And my God will
meet all your needs according to the riches of his glory in Christ
Jesus.
Philippians
4:19
Last February, after obeying the leading of the Lord to resign from my job as a physiotherapist and to take a step out into missions work, I had no idea how I was going to support myself financially. If I looked at the circumstances, it would have seemed like such a foolish decision at the time. However, I've experienced God's faithfulness many times before and I knew that He would work things out in a way that only God can. God is Jehovah Jireh, He is my Provider. I know that as I follow His calling for my life He will always provide for my every need.
Looking back over the past year and a half, I continue to be amazed at just how awesome God is. He has, indeed, provided for me this whole entire journey. Even before I left Canada, God already had all of my financial support lined up for my time in Taiwan. As a brand new missionary, it was confirmation that I was doing the right thing and that this was His will for my life. It was also confirmation that He would always provide for whatever asked me to do and that all I needed to do was to step out and obey His calling.
Not only has the Lord provided all of the finances I need but He has also provided many other important things. He has grounded me in a great organization at Ray of Hope, and at Dayspring Church, which have both become my family in Taiwan. He has brought friends into my life whom I can share and confide in. He has brought people to help me when I have practical needs such as how to get a cell phone, how to get scooter insurance, where to get my computer fixed, or how to make an appointment to see a doctor. He has brought people in my life to take me places to have fun - out for dinner or ice cream, to watch a movie, to the beach, to play soccer, to go camping, hiking, on a bike ride, or even to travel to other places in Taiwan.
Beyond relationships, God has also provided answers to my prayers, no matter how small or big. He has provided comfort when I've been homesick or discouraged and peace amidst the storms. Through His wisdom He has provided me with answers to solutions that seemed too big for me to solve. And because He's God, He continues to provide me with many opportunities in Taiwan to grow as person and to be more like Christ - whether it's learning Chinese, learning from my mistakes, or learning to love. Jesus truly has been my Rock and my Refuge, my very present help in time of need.
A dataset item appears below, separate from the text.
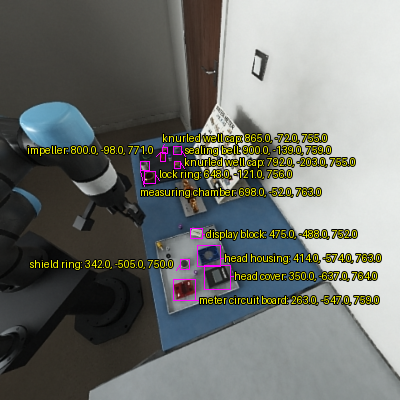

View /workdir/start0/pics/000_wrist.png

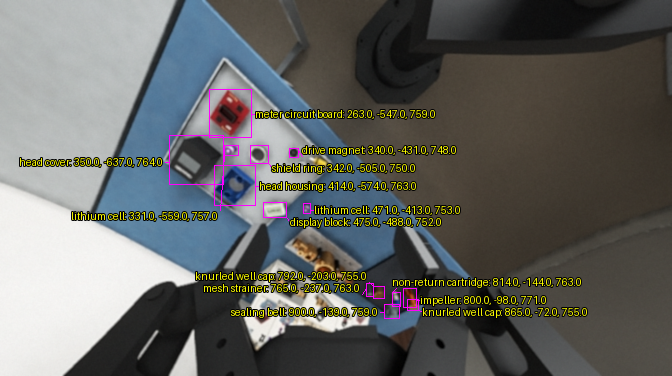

Recently, I was blessed again by God's continual provision, through an unexpected way...
Every year, my school awards five scholarships to students learning Chinese, one scholarship for every two levels (there are 10 levels altogether). The scholarships are given based on teacher recommendations as well as the student's performance on a written and oral test. This semester I studied really hard and managed to complete level B and most of level C instead of only level B like all of my other classmates. So I thought that I would stand a good chance at winning the level A/B scholarship. However, when I submitted my application the office informed me that I was not allowed to write the level A/B test but I had to write the level C/D test.
At first I was a little upset because I didn't think it was very fair. Even though I had only studied for 6 months I had to compete with students who had already studied for 9 or 12 months and were 1 or 2 books ahead of me. It felt like I was being penalized for studying hard! After I thought about it, I figured there would be no way that I could study enough to compete with the higher level students and so I was going to retract my application. I thought I might as well enjoy my vacation days instead of spending them studying for a scholarship that I had no chance of winning.
As I prayed about the scholarship though, God spoke to me. He told me that I should go through with the application, to study what I know, and to do the test for fun. Oh, and He also told me to have a good attitude about it too. God is so funny, only He can get away with thinking that cramming for an exam for 3 days would be fun :)
So I did what He asked, I worked hard and studied everything that I possibly could. During that time I really felt the peace of God. However, I spent all that effort only to find out that the test was quite hard. But instead of getting frustrated or discouraged I remembered what God told me and answered every question the best that I could and tried to have fun. After I finished the test I really thought that I wasn't going to win the scholarship and that through this experience God was just showing me how to go through difficult situations with a positive attitude.
By the time the results were announced I had already put the test behind me and had long forgotten about it so I didn't even check to see who had won. To my surprise my teacher came up to me and told me that I won the level C/D scholarship! I almost couldn't believe it but then I realized that's just how God works! You see, initially I figured I could win the scholarship just by relying on my own natural abilities and hard work and could have been prideful about it. But when the circumstances changed and I was suddenly faced with a seemingly impossible situation, I no longer could rely solely on my own abilities. Instead I could only lean on, trust in, and have confidence in God to work out the situation for the best. And He never disappoints - time and time again He always shows His goodness and faithfulness to us!
So be encouraged - this is what our life with God is all about. Even though sometimes things don't make sense or you don't always understand, put your faith in the Lord. He has ways of providing for our every need in ways that we never could think up ourselves. God's way is always the best way and in His way all of the honor, glory, and praise goes to Him!